Captain Gordon, 'Flying Torah,' Bangor, 1945
Bangor Public Library
The children of Jewish immigrants were just as interested in sports and dances and other aspects of American culture as their classmates. One characteristic that set them apart, however, was that they tended to stay in school. In 1930, when only 45 percent of Lewiston's 16- and 17-year-olds were in school, every single Jew of that age was a student. Among 18–20-year-olds in Lewiston that year, nearly 60 percent of Jews were students, in contrast to only 13 percent of the total population. Many of the Jewish Mainers who attended college went on to become professionals, especially lawyers, teachers, and doctors.
Maine's largest cities were home to a wide variety of Jewish communal institutions in the mid-20th century. There were, for example, 16 Jewish organizations in Greater Bangor in the 1950s, and about half of the Jews in that region belonged to at least three of them.

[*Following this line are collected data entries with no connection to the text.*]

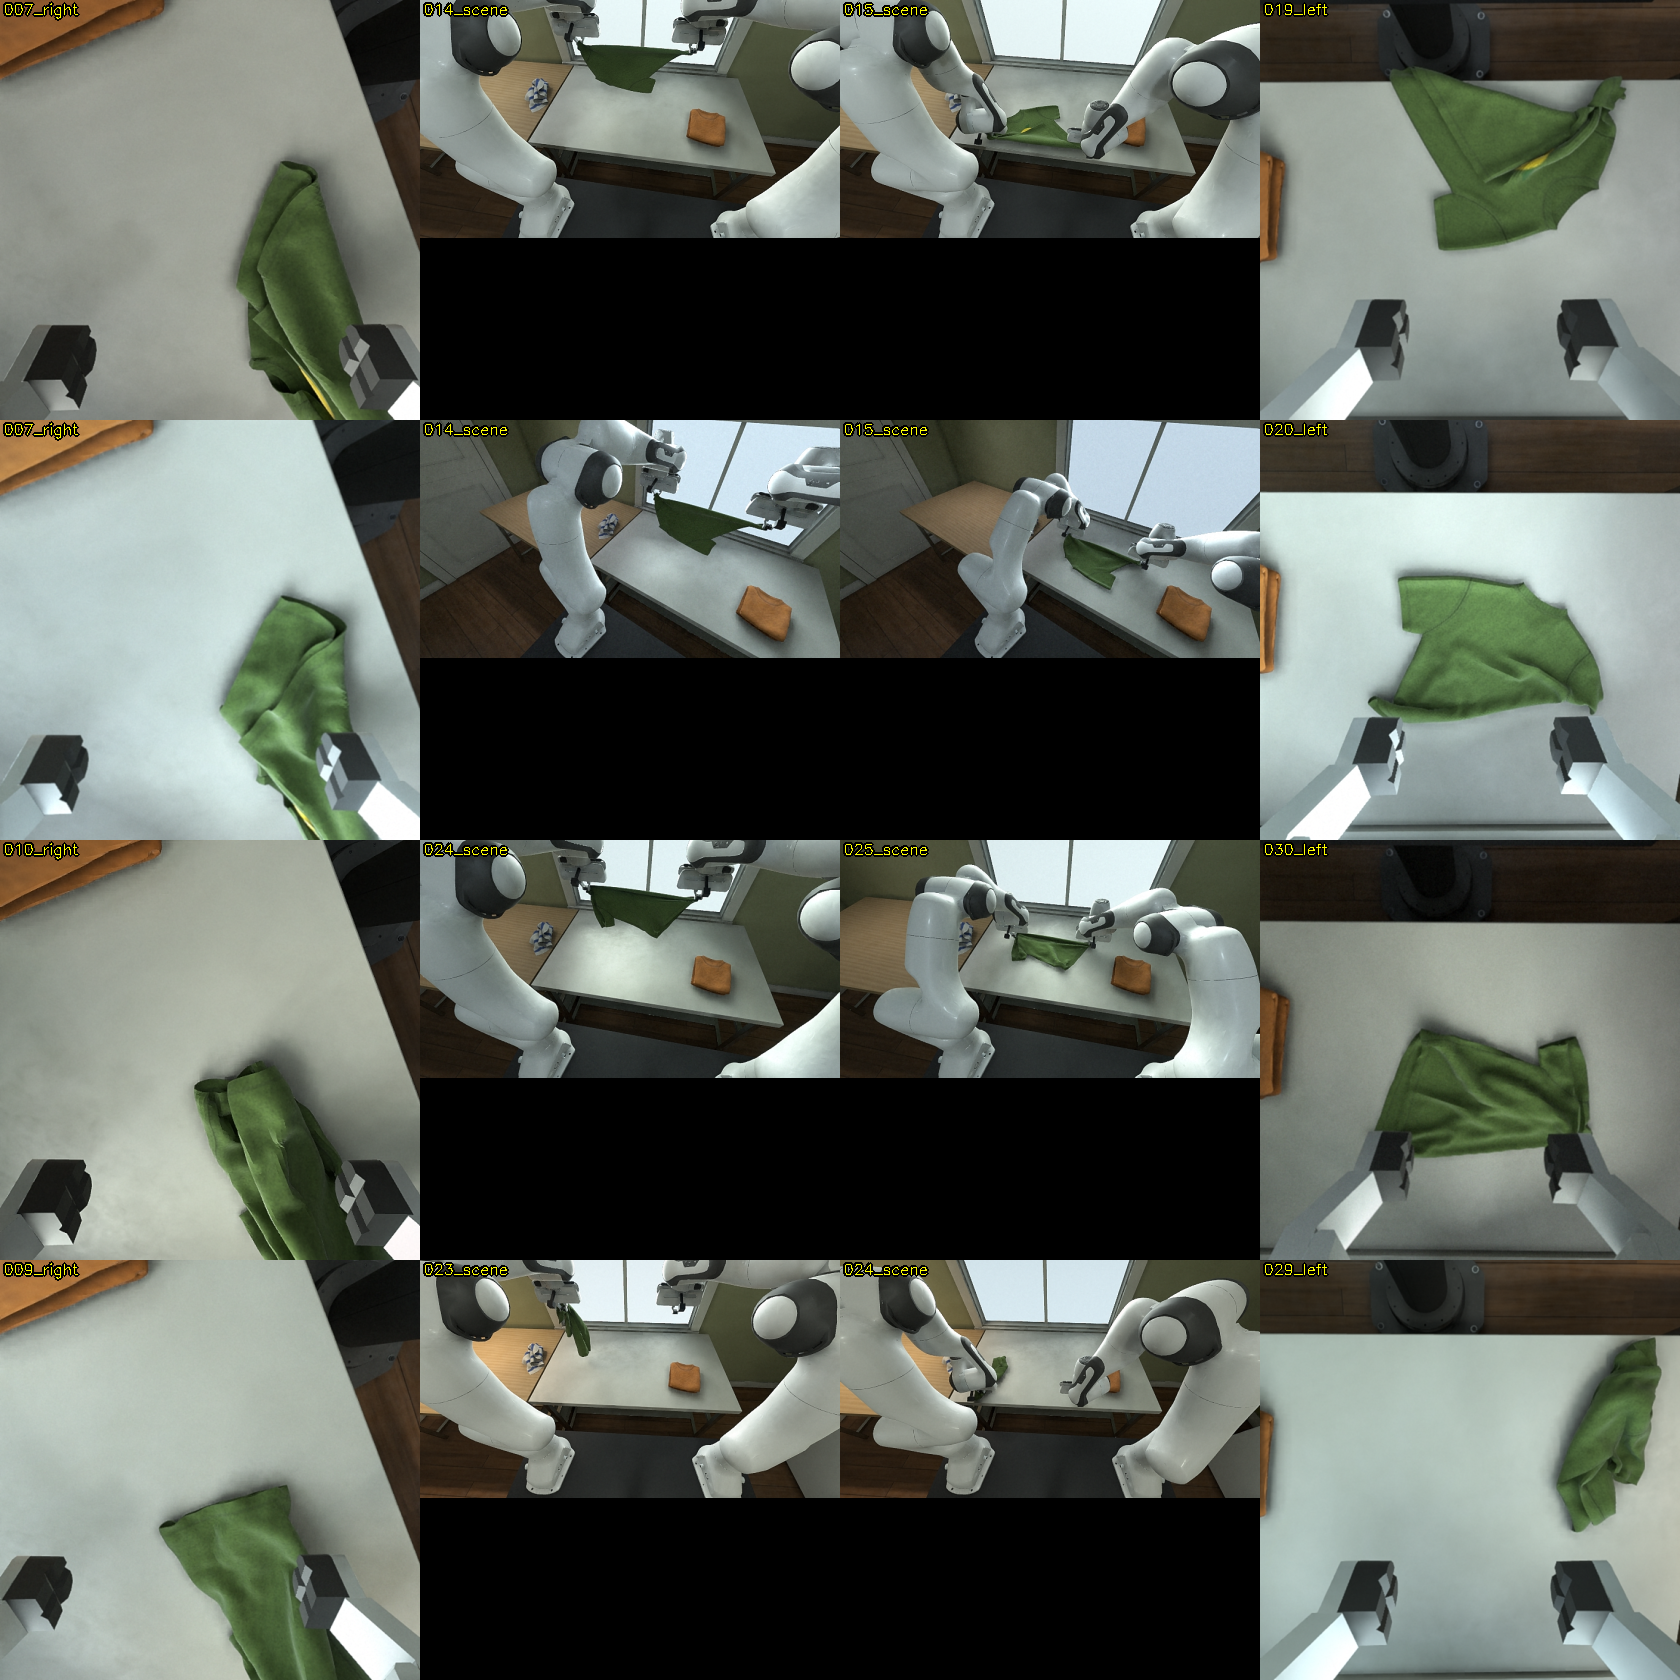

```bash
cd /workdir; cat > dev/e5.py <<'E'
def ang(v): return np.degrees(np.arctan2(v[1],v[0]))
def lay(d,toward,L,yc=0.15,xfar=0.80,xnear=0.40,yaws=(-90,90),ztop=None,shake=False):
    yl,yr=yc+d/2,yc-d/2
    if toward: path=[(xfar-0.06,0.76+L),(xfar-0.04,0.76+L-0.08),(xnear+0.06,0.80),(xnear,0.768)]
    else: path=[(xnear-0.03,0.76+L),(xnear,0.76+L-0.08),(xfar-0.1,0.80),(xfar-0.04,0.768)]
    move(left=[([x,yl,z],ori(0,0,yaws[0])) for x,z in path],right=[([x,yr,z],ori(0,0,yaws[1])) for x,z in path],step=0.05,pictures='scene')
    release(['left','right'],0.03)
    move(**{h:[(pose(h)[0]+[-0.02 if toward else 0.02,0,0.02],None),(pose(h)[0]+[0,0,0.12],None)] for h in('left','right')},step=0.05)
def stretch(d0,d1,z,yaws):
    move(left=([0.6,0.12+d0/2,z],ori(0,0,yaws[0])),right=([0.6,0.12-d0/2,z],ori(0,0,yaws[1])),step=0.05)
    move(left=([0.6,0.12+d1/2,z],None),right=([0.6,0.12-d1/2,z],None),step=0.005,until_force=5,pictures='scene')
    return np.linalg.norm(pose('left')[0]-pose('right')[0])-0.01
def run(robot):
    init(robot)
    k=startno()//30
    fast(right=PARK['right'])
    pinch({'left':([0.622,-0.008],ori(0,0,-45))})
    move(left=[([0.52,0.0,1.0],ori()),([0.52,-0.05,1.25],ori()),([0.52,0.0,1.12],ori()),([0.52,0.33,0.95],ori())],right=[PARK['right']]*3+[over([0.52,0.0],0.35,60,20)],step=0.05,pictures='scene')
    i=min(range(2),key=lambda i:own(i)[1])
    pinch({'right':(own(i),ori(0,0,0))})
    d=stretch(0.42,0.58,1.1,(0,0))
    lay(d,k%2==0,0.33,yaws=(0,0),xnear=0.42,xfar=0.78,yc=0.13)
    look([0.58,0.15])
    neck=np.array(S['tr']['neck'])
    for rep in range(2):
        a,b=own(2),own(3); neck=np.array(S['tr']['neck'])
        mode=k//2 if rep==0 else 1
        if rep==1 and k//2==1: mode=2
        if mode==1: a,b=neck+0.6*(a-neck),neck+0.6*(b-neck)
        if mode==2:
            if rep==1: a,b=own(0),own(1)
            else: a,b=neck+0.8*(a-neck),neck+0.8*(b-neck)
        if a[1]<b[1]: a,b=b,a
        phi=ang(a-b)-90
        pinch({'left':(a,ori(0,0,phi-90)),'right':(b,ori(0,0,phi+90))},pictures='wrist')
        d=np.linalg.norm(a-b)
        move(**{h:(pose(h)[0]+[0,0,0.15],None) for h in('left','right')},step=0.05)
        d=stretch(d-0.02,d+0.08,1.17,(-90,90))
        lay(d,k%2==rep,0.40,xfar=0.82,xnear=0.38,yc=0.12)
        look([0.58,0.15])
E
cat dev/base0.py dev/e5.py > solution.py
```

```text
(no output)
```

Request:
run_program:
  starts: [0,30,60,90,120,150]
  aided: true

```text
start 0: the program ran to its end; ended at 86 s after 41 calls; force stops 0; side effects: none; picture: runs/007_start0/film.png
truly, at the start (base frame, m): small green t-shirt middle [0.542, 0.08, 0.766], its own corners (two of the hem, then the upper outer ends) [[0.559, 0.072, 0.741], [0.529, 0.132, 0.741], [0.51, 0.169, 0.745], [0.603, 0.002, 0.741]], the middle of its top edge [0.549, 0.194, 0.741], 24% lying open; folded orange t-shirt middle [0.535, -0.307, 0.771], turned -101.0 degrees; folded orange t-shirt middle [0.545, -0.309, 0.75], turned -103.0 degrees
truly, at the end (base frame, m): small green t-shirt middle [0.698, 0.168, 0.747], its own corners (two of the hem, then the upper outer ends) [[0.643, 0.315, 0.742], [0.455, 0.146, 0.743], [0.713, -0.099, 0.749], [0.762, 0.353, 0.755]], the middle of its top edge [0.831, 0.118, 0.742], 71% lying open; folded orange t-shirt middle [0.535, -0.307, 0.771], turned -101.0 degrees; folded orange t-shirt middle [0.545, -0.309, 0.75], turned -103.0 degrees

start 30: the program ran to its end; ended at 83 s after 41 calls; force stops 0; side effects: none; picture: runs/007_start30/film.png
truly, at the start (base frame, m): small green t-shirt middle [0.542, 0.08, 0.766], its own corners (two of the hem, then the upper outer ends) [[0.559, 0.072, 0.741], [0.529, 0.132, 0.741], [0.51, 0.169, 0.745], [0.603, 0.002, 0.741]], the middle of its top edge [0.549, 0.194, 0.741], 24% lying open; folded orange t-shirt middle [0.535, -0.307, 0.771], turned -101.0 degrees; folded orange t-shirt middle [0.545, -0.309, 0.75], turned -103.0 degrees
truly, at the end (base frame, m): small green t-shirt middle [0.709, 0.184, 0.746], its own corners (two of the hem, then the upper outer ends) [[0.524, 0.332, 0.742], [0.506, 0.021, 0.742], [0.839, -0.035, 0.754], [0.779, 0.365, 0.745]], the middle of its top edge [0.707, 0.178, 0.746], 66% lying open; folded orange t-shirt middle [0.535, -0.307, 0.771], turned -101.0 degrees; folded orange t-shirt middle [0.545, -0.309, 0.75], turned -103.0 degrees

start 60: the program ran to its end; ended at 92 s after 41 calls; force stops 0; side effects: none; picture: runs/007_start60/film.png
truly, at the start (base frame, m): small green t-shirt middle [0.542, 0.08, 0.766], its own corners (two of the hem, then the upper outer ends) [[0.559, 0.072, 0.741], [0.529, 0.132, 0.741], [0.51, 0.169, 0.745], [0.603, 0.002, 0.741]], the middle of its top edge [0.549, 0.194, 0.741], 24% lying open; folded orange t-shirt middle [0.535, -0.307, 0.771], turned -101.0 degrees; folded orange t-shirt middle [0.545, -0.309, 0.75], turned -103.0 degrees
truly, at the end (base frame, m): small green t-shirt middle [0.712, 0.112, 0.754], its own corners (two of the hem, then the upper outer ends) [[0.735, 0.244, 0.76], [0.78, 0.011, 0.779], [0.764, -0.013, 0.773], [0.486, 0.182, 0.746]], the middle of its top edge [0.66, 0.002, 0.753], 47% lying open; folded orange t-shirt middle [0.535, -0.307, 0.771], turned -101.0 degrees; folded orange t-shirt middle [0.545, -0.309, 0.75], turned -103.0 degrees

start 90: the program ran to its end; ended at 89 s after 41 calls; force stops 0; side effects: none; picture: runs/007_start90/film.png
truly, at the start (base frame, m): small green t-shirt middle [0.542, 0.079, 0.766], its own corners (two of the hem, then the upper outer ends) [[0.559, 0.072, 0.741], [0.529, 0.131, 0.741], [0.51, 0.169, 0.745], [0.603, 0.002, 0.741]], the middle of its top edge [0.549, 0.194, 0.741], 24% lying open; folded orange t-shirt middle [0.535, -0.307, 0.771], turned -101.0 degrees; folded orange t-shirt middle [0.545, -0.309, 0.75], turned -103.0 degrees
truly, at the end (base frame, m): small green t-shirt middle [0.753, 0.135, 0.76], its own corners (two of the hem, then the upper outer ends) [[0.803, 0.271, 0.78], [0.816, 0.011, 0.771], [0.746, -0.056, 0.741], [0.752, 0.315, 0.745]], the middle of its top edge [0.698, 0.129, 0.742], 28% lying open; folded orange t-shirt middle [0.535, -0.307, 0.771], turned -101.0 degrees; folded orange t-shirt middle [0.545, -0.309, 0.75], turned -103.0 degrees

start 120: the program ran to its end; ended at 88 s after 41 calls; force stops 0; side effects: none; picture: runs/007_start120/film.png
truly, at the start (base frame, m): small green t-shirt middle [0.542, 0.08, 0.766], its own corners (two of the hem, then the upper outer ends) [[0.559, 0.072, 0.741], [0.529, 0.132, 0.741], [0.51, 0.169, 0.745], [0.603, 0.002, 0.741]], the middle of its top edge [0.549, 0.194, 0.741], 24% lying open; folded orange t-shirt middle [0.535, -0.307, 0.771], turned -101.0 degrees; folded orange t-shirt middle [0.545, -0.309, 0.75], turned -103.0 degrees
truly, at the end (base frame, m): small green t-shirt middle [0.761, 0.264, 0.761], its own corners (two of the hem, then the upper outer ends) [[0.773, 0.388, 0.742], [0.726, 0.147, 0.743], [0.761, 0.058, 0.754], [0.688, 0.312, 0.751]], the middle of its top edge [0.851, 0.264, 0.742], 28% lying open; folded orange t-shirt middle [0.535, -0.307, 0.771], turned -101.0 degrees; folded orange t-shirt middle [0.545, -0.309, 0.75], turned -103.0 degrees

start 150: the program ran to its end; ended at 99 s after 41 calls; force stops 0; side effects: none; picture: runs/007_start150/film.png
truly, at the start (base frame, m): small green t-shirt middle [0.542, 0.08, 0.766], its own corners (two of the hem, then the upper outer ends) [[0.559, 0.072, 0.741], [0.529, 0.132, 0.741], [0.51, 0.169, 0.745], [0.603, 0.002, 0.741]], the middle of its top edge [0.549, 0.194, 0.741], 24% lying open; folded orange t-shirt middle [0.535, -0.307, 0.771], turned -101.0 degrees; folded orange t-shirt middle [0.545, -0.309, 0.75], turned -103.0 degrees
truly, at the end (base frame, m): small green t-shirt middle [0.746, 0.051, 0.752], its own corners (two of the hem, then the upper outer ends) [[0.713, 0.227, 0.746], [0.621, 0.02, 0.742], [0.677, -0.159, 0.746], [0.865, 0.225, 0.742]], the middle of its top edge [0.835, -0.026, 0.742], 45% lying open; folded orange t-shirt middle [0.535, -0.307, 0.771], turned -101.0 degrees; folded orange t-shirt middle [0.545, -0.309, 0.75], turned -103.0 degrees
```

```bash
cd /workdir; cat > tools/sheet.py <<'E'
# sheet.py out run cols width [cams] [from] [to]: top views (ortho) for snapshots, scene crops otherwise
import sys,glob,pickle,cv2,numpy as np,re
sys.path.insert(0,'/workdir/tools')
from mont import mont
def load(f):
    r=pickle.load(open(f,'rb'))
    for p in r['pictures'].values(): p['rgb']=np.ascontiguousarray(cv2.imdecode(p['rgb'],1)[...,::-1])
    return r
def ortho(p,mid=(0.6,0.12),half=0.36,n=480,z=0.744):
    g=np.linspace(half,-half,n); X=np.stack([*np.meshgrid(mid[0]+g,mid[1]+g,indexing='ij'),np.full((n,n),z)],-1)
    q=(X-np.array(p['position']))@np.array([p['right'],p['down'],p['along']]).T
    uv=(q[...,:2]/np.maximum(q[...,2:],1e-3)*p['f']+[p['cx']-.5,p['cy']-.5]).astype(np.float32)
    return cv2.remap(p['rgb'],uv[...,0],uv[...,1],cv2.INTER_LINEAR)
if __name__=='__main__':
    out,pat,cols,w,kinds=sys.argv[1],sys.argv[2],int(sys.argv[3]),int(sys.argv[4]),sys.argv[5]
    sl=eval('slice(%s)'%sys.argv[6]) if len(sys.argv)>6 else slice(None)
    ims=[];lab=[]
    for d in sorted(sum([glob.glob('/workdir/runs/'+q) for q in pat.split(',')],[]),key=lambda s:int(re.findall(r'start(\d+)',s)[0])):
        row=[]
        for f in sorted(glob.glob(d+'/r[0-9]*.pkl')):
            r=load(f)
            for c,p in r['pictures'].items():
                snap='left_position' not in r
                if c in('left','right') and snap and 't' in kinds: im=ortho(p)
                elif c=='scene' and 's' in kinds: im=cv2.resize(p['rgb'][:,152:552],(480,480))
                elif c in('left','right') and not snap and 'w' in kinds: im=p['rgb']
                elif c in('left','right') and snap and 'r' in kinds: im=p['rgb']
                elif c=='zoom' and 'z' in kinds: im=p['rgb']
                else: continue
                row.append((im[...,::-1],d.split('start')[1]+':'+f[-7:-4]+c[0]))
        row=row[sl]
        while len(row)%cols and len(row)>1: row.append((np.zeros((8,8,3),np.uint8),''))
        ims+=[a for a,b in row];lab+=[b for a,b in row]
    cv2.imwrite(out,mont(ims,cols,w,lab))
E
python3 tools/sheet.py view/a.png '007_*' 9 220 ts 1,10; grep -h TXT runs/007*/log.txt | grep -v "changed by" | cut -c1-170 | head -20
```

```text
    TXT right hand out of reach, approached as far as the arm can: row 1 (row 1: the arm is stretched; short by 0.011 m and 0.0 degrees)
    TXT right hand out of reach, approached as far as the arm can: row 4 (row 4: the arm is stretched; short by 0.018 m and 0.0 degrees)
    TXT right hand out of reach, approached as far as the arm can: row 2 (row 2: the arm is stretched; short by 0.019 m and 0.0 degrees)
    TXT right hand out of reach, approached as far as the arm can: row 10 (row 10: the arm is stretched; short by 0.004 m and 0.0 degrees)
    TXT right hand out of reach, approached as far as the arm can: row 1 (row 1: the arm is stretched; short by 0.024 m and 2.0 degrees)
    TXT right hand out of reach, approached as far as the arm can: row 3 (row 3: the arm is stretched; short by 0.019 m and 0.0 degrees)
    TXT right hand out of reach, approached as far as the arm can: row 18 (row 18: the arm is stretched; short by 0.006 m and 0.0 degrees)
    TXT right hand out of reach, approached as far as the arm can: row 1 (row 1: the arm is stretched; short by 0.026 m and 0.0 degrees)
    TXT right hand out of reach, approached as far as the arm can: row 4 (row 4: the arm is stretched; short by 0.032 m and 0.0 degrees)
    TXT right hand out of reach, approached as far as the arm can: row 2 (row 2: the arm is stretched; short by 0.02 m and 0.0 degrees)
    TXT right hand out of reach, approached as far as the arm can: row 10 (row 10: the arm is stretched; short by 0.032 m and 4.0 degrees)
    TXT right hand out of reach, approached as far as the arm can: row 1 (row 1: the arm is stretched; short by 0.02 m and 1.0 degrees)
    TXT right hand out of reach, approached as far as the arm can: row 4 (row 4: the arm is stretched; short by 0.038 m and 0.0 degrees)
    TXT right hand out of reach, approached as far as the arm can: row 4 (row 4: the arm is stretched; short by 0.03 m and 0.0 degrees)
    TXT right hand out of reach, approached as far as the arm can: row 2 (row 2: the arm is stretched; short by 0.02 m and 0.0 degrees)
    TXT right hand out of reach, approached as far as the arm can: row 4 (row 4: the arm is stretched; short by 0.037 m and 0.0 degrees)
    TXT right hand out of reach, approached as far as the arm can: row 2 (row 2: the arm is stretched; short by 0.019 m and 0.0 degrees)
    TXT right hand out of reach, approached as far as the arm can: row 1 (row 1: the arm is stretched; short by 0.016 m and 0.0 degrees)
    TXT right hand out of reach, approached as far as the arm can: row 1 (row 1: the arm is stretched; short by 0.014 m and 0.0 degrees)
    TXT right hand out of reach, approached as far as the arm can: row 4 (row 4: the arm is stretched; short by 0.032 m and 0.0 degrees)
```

Some of these organizations were religious in nature; others were cultural, philanthropic, or purely social. The Jewish community of Portland, the state's largest, supported a community center, a debating society, fraternal organizations, youth groups, and country clubs, as well as several synagogues.
Jews in smaller communities, in contrast, often struggled to support a single synagogue and to obtain kosher food. Strict religious observance, however, was not a priority for most Jewish Mainers, many of whom enjoyed both traditional Jewish foods like matzo ball soup and non-kosher Maine delicacies like lobster.
Sadye and Harriett Waterman on ship, 1936
Maine Historical Society
Jews sought to participate as equals in Maine's civic, cultural, social, and recreational life. For much of the 20th century, however, they were unable to do so fully because of anti-Semitism. Jews faced discriminatory hiring practices, were unable to buy homes in certain neighborhoods, and were denied membership in many clubs and social organizations.
Nearly two-thirds of Maine's resorts refused to accept Jewish guests in the 1950s, the highest percentage of any state in the union. Discrimination of this nature persisted into the 1970s. Despite these challenges, Jewish Mainers made significant contributions to the state throughout the twentieth century, as elected officials and civil servants, artists and cultural icons, philanthropists and community boosters.
Jews continue to move to Maine in small but significant numbers. There are about 14,000 Jewish Mainers today, well over half of whom come from away. Jews remain atypical in their occupational and educational pursuits: in Southern Maine, Jews are more than twice as likely as non-Jews to hold college degrees and nearly four times as likely to have earned a professional degree.
Now that Jews have become fully integrated into Maine's society, however, they devote less of their spare time to distinctly Jewish activities. As a result, many Jewish organizations merged or disappeared in the latter decades of the twentieth century.
David M. Freidenreich is the Pulver Family Assistant Professor of Jewish Studies at Colby College. A graduate of Brandeis University, he holds a doctorate from Columbia University and rabbinic ordination from the Jewish Theological Seminary. He is the author of Foreigners and Their Food: Constructing Otherness in Jewish, Christian and Islamic Law (2011). His class on Jewish History in Maine created this online exhibit as well as a physical exhibit, "Lobsters and Latkes," that was held at Colby College in the spring of 2011.